Homem de negócio, natural de Vila Flor, morador em Cascais e assistente em Lisboa e Coimbra, de presente na Figueira da Foz onde embarcava azeites – assim se apresentou Manuel Henriques Lopes – o que bem retrata a sua vida movimentada, típica dos homens da nação. Na verdade o ambiente de medo em que viviam obrigava-os a estar em trânsito constante.
Mas se este processo é exemplar a tal respeito, não menos interessante na caracterização do ambiente de permanente suspeita e constante espionagem que sobre os homens da nação era exercida pelos comissários e familiares do santo ofício.
Situemo-nos então na Figueira da Foz em cujo porto atracou um barco proveniente da Inglaterra. Coisa normalíssima, até porque a grande maioria dos barcos estrangeiros que frequentavam os portos nacionais eram ingleses. O barco vinha à responsabilidade de Gaspar Dias de Almeida,(1) um grande mercador de Lisboa e dele eram as mercadorias que trazia, nomeadamente “duzentos quintais de ferro e vinte barras de aço” importadas para um mercador do Norte e “seis milheiros de aduelas”. O barco deveria depois ser carregado de azeite e regressar a Inglaterra.

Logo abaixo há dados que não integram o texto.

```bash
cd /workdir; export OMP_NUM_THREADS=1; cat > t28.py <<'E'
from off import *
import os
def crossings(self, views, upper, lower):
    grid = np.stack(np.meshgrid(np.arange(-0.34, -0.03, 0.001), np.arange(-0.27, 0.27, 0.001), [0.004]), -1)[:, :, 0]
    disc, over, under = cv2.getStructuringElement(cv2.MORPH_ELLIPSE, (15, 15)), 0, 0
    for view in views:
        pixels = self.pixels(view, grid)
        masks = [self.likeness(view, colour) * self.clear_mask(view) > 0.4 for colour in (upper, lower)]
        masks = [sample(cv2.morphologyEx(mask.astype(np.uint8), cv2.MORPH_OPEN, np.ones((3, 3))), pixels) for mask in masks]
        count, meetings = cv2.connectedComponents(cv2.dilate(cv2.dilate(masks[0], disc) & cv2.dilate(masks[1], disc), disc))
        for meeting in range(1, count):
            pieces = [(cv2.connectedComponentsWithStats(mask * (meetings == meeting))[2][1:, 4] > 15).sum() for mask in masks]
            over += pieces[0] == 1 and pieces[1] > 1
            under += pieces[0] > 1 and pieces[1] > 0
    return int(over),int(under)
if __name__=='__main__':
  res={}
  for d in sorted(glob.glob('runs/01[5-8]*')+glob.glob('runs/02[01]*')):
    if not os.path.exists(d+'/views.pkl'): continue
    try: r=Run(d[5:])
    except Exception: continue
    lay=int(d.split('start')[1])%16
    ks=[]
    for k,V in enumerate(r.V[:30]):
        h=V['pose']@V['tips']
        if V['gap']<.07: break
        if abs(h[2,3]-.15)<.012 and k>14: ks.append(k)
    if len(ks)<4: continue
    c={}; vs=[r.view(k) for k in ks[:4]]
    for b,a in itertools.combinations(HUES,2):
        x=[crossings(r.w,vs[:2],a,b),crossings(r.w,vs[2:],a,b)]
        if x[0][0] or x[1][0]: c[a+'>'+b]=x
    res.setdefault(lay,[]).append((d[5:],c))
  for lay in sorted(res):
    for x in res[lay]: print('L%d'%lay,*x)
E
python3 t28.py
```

O homem contratado por Gaspar Dias de Almeida para dirigir as operações de descarga do barco, venda de algumas mercadorias importadas e compra dos azeites para exportação foi Manuel Henriques Lopes que, para o ajudar, conseguiu os serviços de um Manuel João, contratador, morador na Rua dos Sapateiros, na Figueira da Foz. Este trabalhava em comissão, recebendo cinco tostões por cada pipa de azeite embarcada. Também o Manuel Henriques trabalharia em comissão? Ele disse que não, que Gaspar Dias de Almeida “pediu a ele declarante para fazer tal diligência e que ele aceitou sem estipêndio algum pela dita comissão, deixando no arbítrio do mesmo a satisfação do seu trabalho”.
Tudo correria em ordem e a carga foi desalfandegada, tudo se registando nos respetivos livros. O ferro e o aço foram metidos em um armazém alugado, defronte da casa do contratador Manuel João. Dos 6 milheiros de aduelas Manuel Henriques mandou fazer “pipas e quartos e as mais vendeu aos estrangeiros”.
A operação estava correndo e no barco estavam já “quarenta e tantas pipas e trinta e tantos quartos de azeite” quando as justiças levaram Manuel Henriques Lopes para Coimbra e o meteram na “cadeia da portagem”.
Porquê? – Disseram que estava carregando trigo para fora do reino, sem a devida autorização. Na verdade a “cadeia da portagem” era a cadeia civil, já que em Coimbra havia outras para presos específicos, como eram: a da inquisição, a dos estudantes e a dos clérigos.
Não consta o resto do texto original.